La toma conciencia de que esta entrega abnegada a los otros supone la postergación de una misma, y además carece de reconocimiento y valoración, produce en las mujeres una fuerte insatisfacción, conformando una baja autoestima que las lleva a constatar un enorme vacío. Vacío que genera sentimientos de frustración que, necesariamente, influyen en el estado de ánimo (cuadros depresivos).

Por otro lado, las trasformaciones socio-culturales de los últimos tiempos han hecho emerger nuevas prescripciones que viene a constituir  nuevas cargas y discriminaciones:

Las mujeres se han incorporado a la esfera pública sin abandonar la privada, asumiendo las nuevas tareas y responsabilidades y sumándolas a las que su rol les venía atribuyendo. Así nos encontramos autenticas heroínas que agotan sus reservas de energía y tiempo en el difícil arte de la conciliación entre la vida personal, profesional y domestica.

Frente a estas exigencias, integrar vida familiar y laboral con posiciones de género fuertemente devaluadas, produce sentimientos de culpabilidad ante las dificultades para responder al sacralizado mito de la maternidad y aunar satisfactoriamente espacios vitales antagónicos, ambos de interés para las mujeres. Los conflictos que estas realidades crean muchas veces se ocultan bajo las somatizaciones que aparecen en muchos síndromes clínicos.

Cuestión no menos banal es el hecho de que el  imaginario cultural sigue sometiendo a las mujeres a un mito inalcanzable: la eterna juventud, delgadez y atractivo sexual, Esta objetualizáción va de la mano de la concepción frívola y desvalorizada de ellas como personas, pero además la brecha entre la realidad y el estereotipo es origen de multitud de trastornos, entre ellos los relacionados con la alimentación.

Capítulo aparte constituye la sexualidad femenina; las sociedades construyen maneras de vivir la sexualidad, de ejercerla de darles sentido, de atribuirle valores. Pero el control social no ha tenido el mismo contenido para mujeres y varones. La sexualidad de unas y otros no se ha construido de la misma forma: los permisos y prohibiciones, las actitudes esperadas, el sentido de las prácticas son diferentes.

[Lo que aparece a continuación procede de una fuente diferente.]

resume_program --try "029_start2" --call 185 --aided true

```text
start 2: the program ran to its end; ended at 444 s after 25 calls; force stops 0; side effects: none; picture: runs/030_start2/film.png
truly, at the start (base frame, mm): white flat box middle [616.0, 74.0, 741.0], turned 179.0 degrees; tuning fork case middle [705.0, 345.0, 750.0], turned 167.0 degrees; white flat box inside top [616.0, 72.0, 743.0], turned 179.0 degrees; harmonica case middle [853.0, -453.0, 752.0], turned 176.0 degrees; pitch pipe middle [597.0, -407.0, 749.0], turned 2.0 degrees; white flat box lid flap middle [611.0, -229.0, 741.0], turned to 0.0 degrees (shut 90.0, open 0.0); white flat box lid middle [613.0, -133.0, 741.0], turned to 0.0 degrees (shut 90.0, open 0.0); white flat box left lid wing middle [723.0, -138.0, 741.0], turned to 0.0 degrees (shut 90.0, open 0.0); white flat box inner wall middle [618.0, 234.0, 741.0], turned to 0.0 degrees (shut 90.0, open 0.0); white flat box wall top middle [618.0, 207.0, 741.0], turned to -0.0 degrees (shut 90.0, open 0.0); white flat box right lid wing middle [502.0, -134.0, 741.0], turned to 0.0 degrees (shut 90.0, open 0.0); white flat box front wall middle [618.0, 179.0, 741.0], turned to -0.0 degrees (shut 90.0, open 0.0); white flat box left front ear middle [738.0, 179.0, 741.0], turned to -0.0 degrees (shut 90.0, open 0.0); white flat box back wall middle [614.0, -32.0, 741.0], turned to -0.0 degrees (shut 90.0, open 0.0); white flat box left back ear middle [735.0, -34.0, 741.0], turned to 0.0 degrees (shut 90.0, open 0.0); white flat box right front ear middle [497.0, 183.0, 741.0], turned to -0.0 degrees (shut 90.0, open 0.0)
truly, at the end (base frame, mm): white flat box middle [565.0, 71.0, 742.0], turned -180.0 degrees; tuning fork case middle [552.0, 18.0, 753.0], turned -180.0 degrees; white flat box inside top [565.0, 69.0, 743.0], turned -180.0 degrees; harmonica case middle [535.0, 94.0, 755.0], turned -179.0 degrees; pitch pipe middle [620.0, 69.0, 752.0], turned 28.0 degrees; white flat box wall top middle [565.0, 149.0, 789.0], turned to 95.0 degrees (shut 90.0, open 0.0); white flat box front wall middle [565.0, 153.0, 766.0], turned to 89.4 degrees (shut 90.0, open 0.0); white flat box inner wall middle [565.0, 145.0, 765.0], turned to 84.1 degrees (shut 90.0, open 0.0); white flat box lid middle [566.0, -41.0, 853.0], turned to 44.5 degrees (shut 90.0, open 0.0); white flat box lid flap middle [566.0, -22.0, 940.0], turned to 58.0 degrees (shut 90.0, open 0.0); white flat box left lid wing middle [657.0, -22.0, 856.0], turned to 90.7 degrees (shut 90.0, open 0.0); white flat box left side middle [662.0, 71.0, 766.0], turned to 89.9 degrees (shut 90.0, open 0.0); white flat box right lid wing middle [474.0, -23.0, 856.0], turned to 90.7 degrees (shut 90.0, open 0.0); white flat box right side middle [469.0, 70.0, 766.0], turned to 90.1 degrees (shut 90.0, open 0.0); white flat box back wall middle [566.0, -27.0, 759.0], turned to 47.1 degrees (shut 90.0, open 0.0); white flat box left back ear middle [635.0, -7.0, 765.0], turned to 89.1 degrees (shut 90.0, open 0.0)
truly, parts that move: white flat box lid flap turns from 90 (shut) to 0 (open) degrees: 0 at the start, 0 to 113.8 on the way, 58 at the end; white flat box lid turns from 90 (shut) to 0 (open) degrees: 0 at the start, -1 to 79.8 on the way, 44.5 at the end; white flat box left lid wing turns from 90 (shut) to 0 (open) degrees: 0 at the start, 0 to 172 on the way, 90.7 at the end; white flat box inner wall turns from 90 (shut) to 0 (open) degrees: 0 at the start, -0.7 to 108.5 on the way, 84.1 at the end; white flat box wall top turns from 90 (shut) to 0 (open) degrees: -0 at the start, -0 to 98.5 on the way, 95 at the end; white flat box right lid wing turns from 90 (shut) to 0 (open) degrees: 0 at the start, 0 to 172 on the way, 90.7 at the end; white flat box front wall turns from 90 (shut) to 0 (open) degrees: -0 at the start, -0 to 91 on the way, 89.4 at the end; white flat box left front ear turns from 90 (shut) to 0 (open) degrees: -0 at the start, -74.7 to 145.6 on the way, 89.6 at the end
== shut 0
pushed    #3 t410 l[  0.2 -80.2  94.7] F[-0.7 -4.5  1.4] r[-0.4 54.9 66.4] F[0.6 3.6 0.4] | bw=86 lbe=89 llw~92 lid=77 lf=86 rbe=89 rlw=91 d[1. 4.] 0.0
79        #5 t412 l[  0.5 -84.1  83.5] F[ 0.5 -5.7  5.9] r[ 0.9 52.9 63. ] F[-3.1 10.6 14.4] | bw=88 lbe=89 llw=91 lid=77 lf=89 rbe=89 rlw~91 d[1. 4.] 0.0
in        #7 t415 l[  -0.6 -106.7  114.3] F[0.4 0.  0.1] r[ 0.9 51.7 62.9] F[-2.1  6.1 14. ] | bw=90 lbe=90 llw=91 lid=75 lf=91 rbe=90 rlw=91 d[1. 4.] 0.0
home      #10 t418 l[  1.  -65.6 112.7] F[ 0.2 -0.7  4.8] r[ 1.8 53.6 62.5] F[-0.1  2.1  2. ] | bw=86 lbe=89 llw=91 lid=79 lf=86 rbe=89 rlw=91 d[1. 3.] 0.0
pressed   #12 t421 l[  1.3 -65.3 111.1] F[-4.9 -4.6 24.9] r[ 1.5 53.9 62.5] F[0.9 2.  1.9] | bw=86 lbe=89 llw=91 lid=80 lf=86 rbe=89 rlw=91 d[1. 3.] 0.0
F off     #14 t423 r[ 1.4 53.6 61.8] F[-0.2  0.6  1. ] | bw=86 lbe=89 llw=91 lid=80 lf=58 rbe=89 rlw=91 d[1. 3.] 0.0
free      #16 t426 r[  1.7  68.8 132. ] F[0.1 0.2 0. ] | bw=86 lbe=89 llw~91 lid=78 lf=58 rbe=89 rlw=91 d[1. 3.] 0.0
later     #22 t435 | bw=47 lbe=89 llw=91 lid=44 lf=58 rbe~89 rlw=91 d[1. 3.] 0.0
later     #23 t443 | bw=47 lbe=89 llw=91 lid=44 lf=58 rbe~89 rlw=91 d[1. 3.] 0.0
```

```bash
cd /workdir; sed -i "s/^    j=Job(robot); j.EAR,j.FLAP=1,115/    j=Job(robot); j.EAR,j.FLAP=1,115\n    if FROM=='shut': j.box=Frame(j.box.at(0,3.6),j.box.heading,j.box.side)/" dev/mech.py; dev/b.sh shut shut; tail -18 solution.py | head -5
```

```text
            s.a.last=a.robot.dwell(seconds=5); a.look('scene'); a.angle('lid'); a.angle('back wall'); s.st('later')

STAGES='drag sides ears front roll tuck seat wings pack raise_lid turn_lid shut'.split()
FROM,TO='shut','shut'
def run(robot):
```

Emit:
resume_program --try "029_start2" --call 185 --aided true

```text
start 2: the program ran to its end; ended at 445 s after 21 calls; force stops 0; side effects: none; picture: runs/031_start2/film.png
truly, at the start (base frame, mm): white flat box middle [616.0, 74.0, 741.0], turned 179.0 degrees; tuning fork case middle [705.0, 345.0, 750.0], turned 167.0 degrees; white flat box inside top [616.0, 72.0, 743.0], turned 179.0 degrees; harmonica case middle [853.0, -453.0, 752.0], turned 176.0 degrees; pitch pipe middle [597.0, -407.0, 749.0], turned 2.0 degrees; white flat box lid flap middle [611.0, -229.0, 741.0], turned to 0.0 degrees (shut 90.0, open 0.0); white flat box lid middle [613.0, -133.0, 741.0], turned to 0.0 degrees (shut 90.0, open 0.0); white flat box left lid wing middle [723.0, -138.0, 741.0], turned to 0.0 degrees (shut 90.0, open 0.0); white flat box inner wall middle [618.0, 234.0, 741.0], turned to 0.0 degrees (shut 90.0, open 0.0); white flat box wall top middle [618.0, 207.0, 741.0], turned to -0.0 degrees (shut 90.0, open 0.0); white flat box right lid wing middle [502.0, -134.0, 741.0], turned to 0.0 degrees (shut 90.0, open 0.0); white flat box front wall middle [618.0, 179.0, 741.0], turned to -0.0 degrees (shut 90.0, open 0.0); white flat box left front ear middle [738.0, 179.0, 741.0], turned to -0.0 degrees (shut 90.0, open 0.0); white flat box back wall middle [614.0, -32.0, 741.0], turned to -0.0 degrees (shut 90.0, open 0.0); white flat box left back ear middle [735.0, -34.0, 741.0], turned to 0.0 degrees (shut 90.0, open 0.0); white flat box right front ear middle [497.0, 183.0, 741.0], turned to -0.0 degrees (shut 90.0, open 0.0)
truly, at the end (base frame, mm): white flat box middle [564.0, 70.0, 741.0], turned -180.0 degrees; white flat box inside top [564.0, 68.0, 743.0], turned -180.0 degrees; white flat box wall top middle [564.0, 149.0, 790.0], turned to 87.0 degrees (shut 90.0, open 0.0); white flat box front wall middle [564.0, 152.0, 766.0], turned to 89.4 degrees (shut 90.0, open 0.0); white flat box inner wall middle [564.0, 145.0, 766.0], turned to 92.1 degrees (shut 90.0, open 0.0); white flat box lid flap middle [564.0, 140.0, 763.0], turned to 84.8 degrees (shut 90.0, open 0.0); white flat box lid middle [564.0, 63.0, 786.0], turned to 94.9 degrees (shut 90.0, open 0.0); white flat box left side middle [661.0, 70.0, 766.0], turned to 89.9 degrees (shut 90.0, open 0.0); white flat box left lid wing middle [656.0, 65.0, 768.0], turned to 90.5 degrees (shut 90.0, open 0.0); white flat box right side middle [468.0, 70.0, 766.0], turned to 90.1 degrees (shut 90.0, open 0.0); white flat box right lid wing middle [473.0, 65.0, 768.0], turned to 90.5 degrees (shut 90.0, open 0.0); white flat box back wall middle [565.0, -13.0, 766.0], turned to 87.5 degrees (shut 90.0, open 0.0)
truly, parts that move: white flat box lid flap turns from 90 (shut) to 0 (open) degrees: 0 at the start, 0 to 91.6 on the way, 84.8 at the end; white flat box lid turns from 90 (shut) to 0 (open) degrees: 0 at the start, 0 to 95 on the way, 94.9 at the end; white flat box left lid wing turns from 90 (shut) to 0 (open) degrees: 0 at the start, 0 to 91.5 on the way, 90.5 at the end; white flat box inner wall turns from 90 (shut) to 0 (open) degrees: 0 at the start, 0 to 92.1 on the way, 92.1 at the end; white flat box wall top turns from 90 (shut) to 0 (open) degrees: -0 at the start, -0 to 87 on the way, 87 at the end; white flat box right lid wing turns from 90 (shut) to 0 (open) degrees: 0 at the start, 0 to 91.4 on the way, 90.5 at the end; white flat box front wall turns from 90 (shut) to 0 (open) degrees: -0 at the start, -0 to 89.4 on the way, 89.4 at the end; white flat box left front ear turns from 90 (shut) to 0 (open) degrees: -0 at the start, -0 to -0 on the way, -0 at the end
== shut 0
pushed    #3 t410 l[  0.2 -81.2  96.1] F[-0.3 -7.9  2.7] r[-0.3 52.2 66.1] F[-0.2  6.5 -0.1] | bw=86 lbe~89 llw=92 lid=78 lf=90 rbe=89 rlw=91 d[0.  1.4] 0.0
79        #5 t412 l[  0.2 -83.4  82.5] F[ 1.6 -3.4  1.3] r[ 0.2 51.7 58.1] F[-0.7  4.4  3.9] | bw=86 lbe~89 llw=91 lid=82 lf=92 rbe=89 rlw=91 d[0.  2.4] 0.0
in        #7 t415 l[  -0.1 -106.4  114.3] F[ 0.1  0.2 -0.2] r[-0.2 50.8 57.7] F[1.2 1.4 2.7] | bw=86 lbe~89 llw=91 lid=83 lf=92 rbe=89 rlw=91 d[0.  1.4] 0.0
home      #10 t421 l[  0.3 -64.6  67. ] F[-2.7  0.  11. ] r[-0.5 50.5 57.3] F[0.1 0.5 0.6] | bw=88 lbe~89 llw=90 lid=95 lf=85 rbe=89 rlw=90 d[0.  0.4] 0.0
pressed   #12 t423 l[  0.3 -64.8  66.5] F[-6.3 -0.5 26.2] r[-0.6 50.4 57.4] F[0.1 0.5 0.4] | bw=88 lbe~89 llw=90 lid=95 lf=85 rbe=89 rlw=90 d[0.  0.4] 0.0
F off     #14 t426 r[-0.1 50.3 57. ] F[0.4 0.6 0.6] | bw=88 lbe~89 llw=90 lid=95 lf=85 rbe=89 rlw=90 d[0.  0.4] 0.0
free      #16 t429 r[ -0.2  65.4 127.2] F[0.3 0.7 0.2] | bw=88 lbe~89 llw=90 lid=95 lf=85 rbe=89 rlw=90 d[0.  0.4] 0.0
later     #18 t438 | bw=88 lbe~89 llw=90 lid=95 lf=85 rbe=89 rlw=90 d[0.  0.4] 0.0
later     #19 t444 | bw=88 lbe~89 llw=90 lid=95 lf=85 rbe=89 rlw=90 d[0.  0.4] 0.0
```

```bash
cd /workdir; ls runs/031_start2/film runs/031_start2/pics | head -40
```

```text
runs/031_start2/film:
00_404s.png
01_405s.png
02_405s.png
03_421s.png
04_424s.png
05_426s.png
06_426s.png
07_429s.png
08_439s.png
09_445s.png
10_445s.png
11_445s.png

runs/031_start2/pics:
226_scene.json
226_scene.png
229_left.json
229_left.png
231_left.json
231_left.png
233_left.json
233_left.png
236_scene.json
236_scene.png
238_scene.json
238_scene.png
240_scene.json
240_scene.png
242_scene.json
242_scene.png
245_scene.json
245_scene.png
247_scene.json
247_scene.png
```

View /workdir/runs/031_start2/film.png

La búsqueda de placer sexual en las mujeres es considerado una transgresión al modelo, y por tanto el desconocimiento del propio cuerpo, la prohibición para su exploración y descubrimiento continúan formando parte de las enseñanzas de niñas y adolescentes.

El confinamiento de la sexualidad al ámbito de la pareja conyugal es un mandato dirigido especialmente a las mujeres, existiendo una habilitación justificada a la infidelidad masculina. Hablamos de nuevo de frustración, miedos, culpa…

Como conclusión diré, tras este repaso de los “mandatos de género” y sus consecuencias en la salud mental de las mujeres, que como profesionales, asistimos en numerosas ocasiones a problemáticas que tienen su inicio y desarrollo en la misma incorporación de un rol que está plagado de exigencias y deja poco lugar al disfrute.

Considero que el abordaje de estos malestares no puede hacerse, en ningún caso, desde otro marco ideológico que no sea la perspectiva de género, entendiéndola esta como una mirada que tiene en cuenta  los condicionamientos culturales que oprimen a la mujer, proponiendo intervenciones adaptadas a esta realidad, a la vez que promoviendo el empoderamiento femenino como “vacuna” preventiva contra todos estos padecimientos.